6:35 – Born 1890, Michael Collins was a major military and political leader of the Irish revolutions. A member of the Irish Republican Brotherhood, he took part in organizing the Easter Rising (seen here). Collins survived the Rising and the subsequent executions, and became a senior member of the Sinn Fein party. When elected to the British Parliament, Collins and other Sinn Fein representatives refused to sit in London, instead establishing an Irish parliament in Dublin, the Dail Eireann. On the day the Dail first sat, an Irish Republican Army attack on British constables effectively kicked off the Irish War of Independence, throughout which Collins served as Minister for Finance of the Irish Republic, President of the IRB, and Director of Intelligence for the IRA. Collins helped negotiate the Anglo-Irish Treaty that ended the war, and fought for the treaty in the subsequent Irish Civil War – he was killed in an ambush in 1922.

6:57 – Billy is an obvious foil for Jesse here: his disinterest in the Irish cause and his willingness to kill to protect his brother reflect Jesse’s position at the end of the last issue, that God “can shove his law up his ass, if just one word of it says I can’t stand by my friend.” Again, when a higher purpose conflicts with brotherhood, brotherhood comes out on top.

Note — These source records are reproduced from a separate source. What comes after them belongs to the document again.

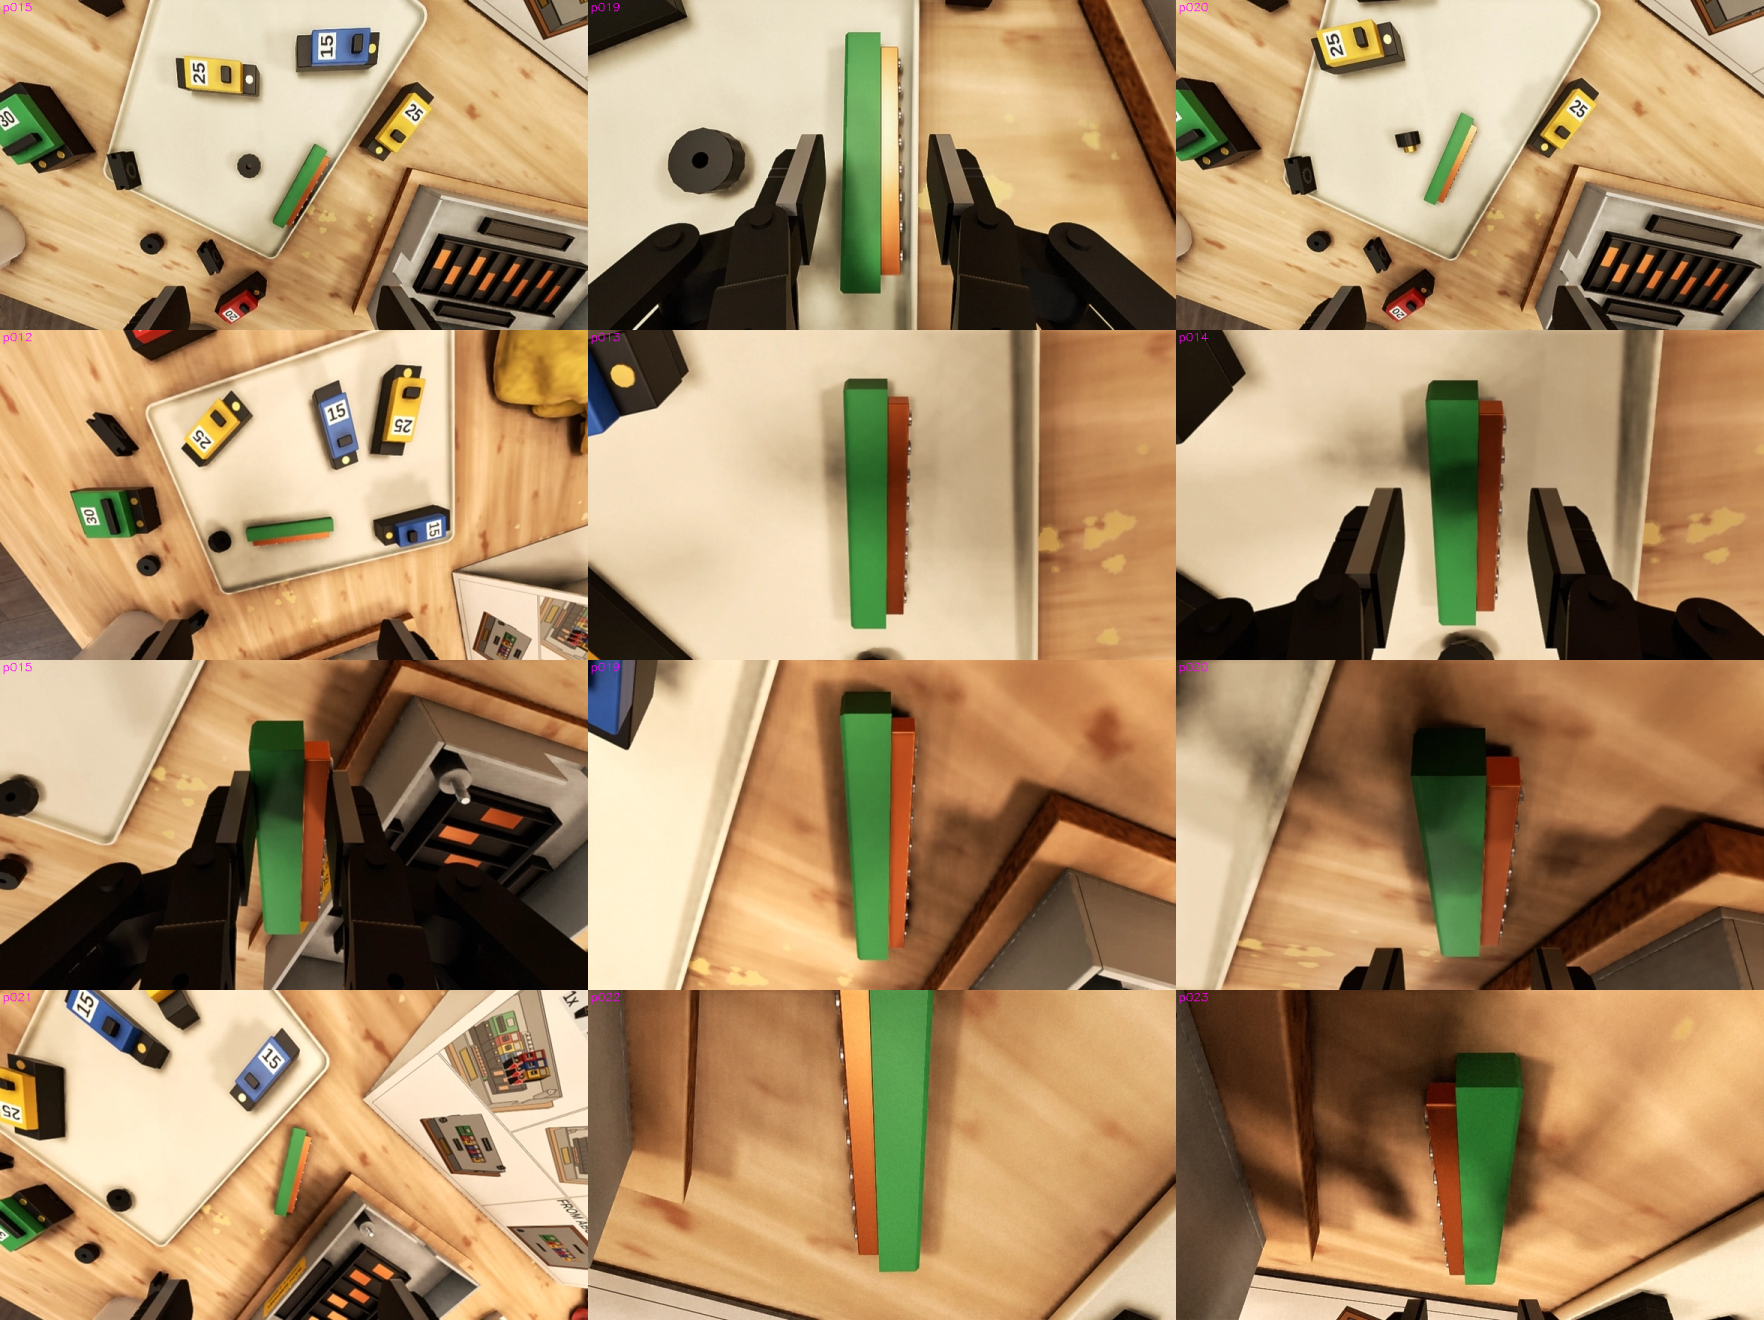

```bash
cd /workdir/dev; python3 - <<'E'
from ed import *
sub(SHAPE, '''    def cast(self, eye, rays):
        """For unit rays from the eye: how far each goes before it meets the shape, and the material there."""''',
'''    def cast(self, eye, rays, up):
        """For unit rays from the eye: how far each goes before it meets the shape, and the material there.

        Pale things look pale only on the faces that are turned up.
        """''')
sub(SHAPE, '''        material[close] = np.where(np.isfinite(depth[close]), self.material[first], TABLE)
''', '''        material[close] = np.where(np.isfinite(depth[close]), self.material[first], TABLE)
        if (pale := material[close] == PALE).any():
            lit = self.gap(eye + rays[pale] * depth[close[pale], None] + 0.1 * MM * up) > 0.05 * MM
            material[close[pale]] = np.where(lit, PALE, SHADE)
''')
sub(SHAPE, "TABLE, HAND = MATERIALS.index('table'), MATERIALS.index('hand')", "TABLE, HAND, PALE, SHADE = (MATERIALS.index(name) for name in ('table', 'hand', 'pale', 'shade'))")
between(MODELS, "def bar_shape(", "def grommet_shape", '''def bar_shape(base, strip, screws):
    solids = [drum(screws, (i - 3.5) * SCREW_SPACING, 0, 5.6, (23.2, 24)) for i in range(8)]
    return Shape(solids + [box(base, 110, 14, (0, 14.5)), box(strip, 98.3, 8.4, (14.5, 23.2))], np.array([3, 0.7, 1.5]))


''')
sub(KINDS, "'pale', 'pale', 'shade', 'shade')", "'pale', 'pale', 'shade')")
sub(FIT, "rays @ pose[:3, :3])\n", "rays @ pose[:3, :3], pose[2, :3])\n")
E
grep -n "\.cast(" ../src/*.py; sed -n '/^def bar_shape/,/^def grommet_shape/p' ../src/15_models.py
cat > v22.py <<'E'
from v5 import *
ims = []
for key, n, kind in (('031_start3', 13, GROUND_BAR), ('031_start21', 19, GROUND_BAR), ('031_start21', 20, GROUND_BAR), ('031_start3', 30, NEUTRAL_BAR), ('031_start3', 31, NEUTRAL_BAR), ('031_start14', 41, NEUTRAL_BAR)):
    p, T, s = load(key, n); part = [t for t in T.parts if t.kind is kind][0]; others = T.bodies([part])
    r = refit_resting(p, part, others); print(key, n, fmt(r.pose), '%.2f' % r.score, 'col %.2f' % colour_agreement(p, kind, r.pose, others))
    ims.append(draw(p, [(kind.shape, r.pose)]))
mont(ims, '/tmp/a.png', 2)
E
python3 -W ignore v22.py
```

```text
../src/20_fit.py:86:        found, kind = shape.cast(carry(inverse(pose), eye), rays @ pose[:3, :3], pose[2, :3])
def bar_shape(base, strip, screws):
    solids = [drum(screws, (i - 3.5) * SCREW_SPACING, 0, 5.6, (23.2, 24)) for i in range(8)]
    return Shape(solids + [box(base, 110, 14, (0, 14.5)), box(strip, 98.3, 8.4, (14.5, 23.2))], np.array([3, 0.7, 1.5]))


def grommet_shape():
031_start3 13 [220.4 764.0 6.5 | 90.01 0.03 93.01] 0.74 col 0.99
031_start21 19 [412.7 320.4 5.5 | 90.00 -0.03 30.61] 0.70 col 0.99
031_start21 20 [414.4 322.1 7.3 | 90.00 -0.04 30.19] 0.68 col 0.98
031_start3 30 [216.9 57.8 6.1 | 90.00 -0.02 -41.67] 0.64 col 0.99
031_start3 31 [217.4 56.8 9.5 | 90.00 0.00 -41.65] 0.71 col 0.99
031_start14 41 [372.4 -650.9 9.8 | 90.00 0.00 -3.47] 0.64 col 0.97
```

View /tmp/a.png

7:32 – This is the famous scene.

7:42 – It’s also worth noting that Proinsias is angry, as opposed to “big pissed with the lads.”

12:15 – The note Jesse wrote for Tulip before ditching her in France can be seen in Preacher #21.

13:49 – Cassidy is presumably referring to the 1985 original Fright Night, in which American actor Chris Sarandon starred as the vampire villain Jerry Dandrige.

16:00 – Cassidy previously admired the Statue of Liberty’s hindquarters in Preacher #16, during Preacher’s first trip to New York.

21:16 – In the previous issue, one of the Irish Volunteer officers argued that there were no Germans closer than “fucking Flanders.” Here, we learn that McCann fought the Germans in Flanders. During the Easter Rising, the 12th Battalion of the Royal Inniskilling Fusiliers was deployed against the Irish rebels, but McCann was fighting on the continent at the time.

22:12 – Here we have a subtle suggestion that Cassidy isn’t friendly to female intrusion upon male friendships, which mirrors Tulip’s feeling (in the New York and San Francisco arcs) that she’s unwelcome joining Jesse and Cassidy in their hellraising nights out.

25:24 – Not to be confused with the Easter Rising, here I’m referring to the 1919-1921 Irish War of Independence.

26:51 – Historians believe that Eoin MacNeill’s countermanding order did greatly reduce the number of Volunteers who joined in the fighting. Cassidy (or Ennis) doesn’t mention here what happened to Patrick Pearse – he ordered the Volunteers to surrender on April 29, 2016, and was executed by firing squad on May 3.

38:00 – The Wake ran as a limited series in 2013-14, wrapping up – understandably, since it seems to have wiped out human civilization in the first installment – in just 10 issues.

39:24 – Sorry, that’s “200 years earlier.

39:56 – As Derek Zoolander once pointed out, that’s “mer-man.

42:34 – What with the destruction of major coastal cities by tidal wave, it looks to me like they’re building up to a sort of “Dagon” style undersea civilization reveal – which is probably the most legitimately frightening possible extrapolation on the Creature from the Black Lagoon.

44:12 – Yeah, it’s earlier.

44:50 – The fight between two Harley Quinns – and an explanation of why that happened – can be found in this month’s Batman: White Knight #2.

46:12 – I’ve been enjoying what I’ve seen of James Tynion IV’s Detective Comics run, which casts the Bat-Family in a team book with the ever-awesome Kate Kane Batwoman as leader.